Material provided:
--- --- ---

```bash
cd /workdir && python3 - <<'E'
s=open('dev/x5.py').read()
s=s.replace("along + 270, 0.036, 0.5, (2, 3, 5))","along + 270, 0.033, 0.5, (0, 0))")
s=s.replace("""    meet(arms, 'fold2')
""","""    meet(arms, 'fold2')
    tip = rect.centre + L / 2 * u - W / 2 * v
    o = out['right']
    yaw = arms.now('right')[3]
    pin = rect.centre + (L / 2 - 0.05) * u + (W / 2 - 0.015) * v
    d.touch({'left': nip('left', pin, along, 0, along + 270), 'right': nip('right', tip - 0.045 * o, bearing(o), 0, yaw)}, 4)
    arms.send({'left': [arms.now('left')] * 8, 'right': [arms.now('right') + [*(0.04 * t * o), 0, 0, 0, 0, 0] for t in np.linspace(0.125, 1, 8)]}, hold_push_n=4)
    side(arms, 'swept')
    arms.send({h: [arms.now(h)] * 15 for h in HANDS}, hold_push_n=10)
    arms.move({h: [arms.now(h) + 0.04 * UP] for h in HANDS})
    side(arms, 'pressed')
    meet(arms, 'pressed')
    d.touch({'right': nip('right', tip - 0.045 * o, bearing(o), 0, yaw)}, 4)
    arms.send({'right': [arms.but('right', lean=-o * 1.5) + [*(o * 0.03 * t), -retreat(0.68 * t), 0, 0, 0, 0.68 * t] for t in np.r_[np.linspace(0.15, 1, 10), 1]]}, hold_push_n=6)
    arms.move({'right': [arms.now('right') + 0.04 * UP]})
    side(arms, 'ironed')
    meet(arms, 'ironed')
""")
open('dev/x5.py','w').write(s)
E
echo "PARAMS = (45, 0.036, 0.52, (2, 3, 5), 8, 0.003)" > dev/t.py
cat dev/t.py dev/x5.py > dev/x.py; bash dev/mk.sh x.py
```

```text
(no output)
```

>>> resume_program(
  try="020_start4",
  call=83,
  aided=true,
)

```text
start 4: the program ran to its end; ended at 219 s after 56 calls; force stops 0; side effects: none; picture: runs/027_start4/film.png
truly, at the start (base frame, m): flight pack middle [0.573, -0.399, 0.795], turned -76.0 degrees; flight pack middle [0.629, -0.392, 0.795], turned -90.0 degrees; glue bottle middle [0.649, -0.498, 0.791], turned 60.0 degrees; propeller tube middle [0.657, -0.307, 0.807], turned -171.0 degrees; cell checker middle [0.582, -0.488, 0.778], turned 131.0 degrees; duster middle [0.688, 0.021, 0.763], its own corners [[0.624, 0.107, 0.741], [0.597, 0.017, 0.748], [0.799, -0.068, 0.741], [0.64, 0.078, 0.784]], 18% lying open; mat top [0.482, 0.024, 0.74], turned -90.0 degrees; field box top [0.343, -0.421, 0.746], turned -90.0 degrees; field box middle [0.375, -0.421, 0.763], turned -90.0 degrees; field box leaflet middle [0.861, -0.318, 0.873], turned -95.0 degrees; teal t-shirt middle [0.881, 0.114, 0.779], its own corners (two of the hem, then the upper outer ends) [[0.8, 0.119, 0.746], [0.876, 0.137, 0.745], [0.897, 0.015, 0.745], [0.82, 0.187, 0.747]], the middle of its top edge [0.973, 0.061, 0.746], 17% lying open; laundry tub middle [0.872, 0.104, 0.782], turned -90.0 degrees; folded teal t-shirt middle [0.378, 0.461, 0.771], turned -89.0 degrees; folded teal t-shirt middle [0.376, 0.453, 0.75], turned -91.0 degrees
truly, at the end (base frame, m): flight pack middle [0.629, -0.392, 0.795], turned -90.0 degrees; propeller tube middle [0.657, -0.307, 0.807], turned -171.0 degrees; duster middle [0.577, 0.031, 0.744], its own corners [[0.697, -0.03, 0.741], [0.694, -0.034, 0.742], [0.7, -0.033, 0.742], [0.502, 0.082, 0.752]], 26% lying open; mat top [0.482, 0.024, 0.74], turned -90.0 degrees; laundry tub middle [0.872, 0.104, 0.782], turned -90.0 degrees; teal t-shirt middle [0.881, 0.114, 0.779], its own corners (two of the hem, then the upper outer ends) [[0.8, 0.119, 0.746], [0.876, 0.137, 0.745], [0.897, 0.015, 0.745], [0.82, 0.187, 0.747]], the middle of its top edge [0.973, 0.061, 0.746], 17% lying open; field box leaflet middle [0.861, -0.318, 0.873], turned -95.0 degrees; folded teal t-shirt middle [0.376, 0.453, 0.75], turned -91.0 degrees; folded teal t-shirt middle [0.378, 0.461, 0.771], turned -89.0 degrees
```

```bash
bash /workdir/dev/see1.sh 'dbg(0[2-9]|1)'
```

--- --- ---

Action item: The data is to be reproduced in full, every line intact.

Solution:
```bash
cd /workdir && python3 - <<'E'
s=open('dev/x5.py').read()
s=s.replace("along + 270, 0.036, 0.5, (2, 3, 5))","along + 270, 0.033, 0.5, (0, 0))")
s=s.replace("""    meet(arms, 'fold2')
""","""    meet(arms, 'fold2')
    tip = rect.centre + L / 2 * u - W / 2 * v
    o = out['right']
    yaw = arms.now('right')[3]
    pin = rect.centre + (L / 2 - 0.05) * u + (W / 2 - 0.015) * v
    d.touch({'left': nip('left', pin, along, 0, along + 270), 'right': nip('right', tip - 0.045 * o, bearing(o), 0, yaw)}, 4)
    arms.send({'left': [arms.now('left')] * 8, 'right': [arms.now('right') + [*(0.04 * t * o), 0, 0, 0, 0, 0] for t in np.linspace(0.125, 1, 8)]}, hold_push_n=4)
    side(arms, 'swept')
    arms.send({h: [arms.now(h)] * 15 for h in HANDS}, hold_push_n=10)
    arms.move({h: [arms.now(h) + 0.04 * UP] for h in HANDS})
    side(arms, 'pressed')
    meet(arms, 'pressed')
    d.touch({'right': nip('right', tip - 0.045 * o, bearing(o), 0, yaw)}, 4)
    arms.send({'right': [arms.but('right', lean=-o * 1.5) + [*(o * 0.03 * t), -retreat(0.68 * t), 0, 0, 0, 0.68 * t] for t in np.r_[np.linspace(0.15, 1, 10), 1]]}, hold_push_n=6)
    arms.move({'right': [arms.now('right') + 0.04 * UP]})
    side(arms, 'ironed')
    meet(arms, 'ironed')
""")
open('dev/x5.py','w').write(s)
E
echo "PARAMS = (45, 0.036, 0.52, (2, 3, 5), 8, 0.003)" > dev/t.py
cat dev/t.py dev/x5.py > dev/x.py; bash dev/mk.sh x.py
```

```text
(no output)
```

>>> resume_program(
  try="020_start4",
  call=83,
  aided=true,
)

```text
start 4: the program ran to its end; ended at 219 s after 56 calls; force stops 0; side effects: none; picture: runs/027_start4/film.png
truly, at the start (base frame, m): flight pack middle [0.573, -0.399, 0.795], turned -76.0 degrees; flight pack middle [0.629, -0.392, 0.795], turned -90.0 degrees; glue bottle middle [0.649, -0.498, 0.791], turned 60.0 degrees; propeller tube middle [0.657, -0.307, 0.807], turned -171.0 degrees; cell checker middle [0.582, -0.488, 0.778], turned 131.0 degrees; duster middle [0.688, 0.021, 0.763], its own corners [[0.624, 0.107, 0.741], [0.597, 0.017, 0.748], [0.799, -0.068, 0.741], [0.64, 0.078, 0.784]], 18% lying open; mat top [0.482, 0.024, 0.74], turned -90.0 degrees; field box top [0.343, -0.421, 0.746], turned -90.0 degrees; field box middle [0.375, -0.421, 0.763], turned -90.0 degrees; field box leaflet middle [0.861, -0.318, 0.873], turned -95.0 degrees; teal t-shirt middle [0.881, 0.114, 0.779], its own corners (two of the hem, then the upper outer ends) [[0.8, 0.119, 0.746], [0.876, 0.137, 0.745], [0.897, 0.015, 0.745], [0.82, 0.187, 0.747]], the middle of its top edge [0.973, 0.061, 0.746], 17% lying open; laundry tub middle [0.872, 0.104, 0.782], turned -90.0 degrees; folded teal t-shirt middle [0.378, 0.461, 0.771], turned -89.0 degrees; folded teal t-shirt middle [0.376, 0.453, 0.75], turned -91.0 degrees
truly, at the end (base frame, m): flight pack middle [0.629, -0.392, 0.795], turned -90.0 degrees; propeller tube middle [0.657, -0.307, 0.807], turned -171.0 degrees; duster middle [0.577, 0.031, 0.744], its own corners [[0.697, -0.03, 0.741], [0.694, -0.034, 0.742], [0.7, -0.033, 0.742], [0.502, 0.082, 0.752]], 26% lying open; mat top [0.482, 0.024, 0.74], turned -90.0 degrees; laundry tub middle [0.872, 0.104, 0.782], turned -90.0 degrees; teal t-shirt middle [0.881, 0.114, 0.779], its own corners (two of the hem, then the upper outer ends) [[0.8, 0.119, 0.746], [0.876, 0.137, 0.745], [0.897, 0.015, 0.745], [0.82, 0.187, 0.747]], the middle of its top edge [0.973, 0.061, 0.746], 17% lying open; field box leaflet middle [0.861, -0.318, 0.873], turned -95.0 degrees; folded teal t-shirt middle [0.376, 0.453, 0.75], turned -91.0 degrees; folded teal t-shirt middle [0.378, 0.461, 0.771], turned -89.0 degrees
```

```bash
bash /workdir/dev/see1.sh 'dbg(0[2-9]|1)'
```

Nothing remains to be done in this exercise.